I have to admit to being a long-time viewer of some of the most vile films cinema has to offer, but even I have my limits. As long as there's a plot and character, I'm fine; without it, I want no part of it. So, while I've worked my way through the work of Jörg Buttgereit (Schramm) and Eric Stanze (Scrapbook), I have no time for fetish horror, a kind of sub-genre that removes all elements of filmmaking to make the work as real and as close to a snuff film as possible. This is the world that director J.T. Petty (Soft for Digging) explores in S&Man (pronounced Sandman), a horror film wrapped up in a documentary that looks at our relationship to horror, voyeurism, and the melding of the two. Conceptually, this is very interesting, but does it work?
Facts of the Case
Originally, Petty received funding to make a documentary about a peeping tom who stalked his neighborhood as a youth. When the subject—understandably—refused to appear on camera, the director had to drastically change direction.
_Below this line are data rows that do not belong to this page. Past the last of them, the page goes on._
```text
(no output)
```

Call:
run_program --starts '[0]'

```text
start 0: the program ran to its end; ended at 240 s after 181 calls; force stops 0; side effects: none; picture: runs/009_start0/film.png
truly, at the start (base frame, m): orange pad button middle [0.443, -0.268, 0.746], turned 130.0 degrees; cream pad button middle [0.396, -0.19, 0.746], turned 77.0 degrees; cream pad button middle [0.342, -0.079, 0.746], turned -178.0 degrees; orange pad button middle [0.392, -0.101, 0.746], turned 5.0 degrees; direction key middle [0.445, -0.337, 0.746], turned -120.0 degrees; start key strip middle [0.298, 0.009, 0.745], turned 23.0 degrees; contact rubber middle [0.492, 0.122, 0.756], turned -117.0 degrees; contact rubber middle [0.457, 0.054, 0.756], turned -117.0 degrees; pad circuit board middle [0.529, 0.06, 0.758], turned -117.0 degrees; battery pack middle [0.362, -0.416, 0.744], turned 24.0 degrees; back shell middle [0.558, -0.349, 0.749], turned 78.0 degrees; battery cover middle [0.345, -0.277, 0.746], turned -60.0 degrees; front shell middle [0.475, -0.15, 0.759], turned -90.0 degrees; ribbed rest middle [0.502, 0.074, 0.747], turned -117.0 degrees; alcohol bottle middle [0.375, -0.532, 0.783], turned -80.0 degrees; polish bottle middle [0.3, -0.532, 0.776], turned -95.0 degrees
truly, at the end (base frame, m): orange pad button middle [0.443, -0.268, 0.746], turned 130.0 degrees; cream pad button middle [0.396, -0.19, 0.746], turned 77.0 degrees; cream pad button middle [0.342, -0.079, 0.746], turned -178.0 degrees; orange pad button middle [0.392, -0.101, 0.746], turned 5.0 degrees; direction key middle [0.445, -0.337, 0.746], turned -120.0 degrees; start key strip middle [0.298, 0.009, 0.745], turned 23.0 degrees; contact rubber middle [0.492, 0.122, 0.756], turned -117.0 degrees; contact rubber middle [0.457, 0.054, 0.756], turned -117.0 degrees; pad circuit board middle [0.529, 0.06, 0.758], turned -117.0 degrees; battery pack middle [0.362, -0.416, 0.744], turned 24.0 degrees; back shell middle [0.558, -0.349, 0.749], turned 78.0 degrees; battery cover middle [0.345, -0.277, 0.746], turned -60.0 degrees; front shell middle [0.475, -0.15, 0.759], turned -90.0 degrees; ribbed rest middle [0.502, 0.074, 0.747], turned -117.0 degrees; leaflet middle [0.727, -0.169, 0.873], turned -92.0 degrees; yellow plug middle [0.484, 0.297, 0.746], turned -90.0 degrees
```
He stuck with the idea of voyeurism, but turned the idea inward to the cinematic underground where he cut his teeth and found a community of filmmakers and collectors devoted to the most realistic and disturbing images of death possible. Petty finds a new protagonist in Eric Rost, director of the notorious S&Man series. At first, Rost is open and forthcoming, happy to talk about his project. But as Petty starts trying to get closer and even watch an episode in production, Rost withdraws, leading Petty to believe something very sinister is going on behind the camera.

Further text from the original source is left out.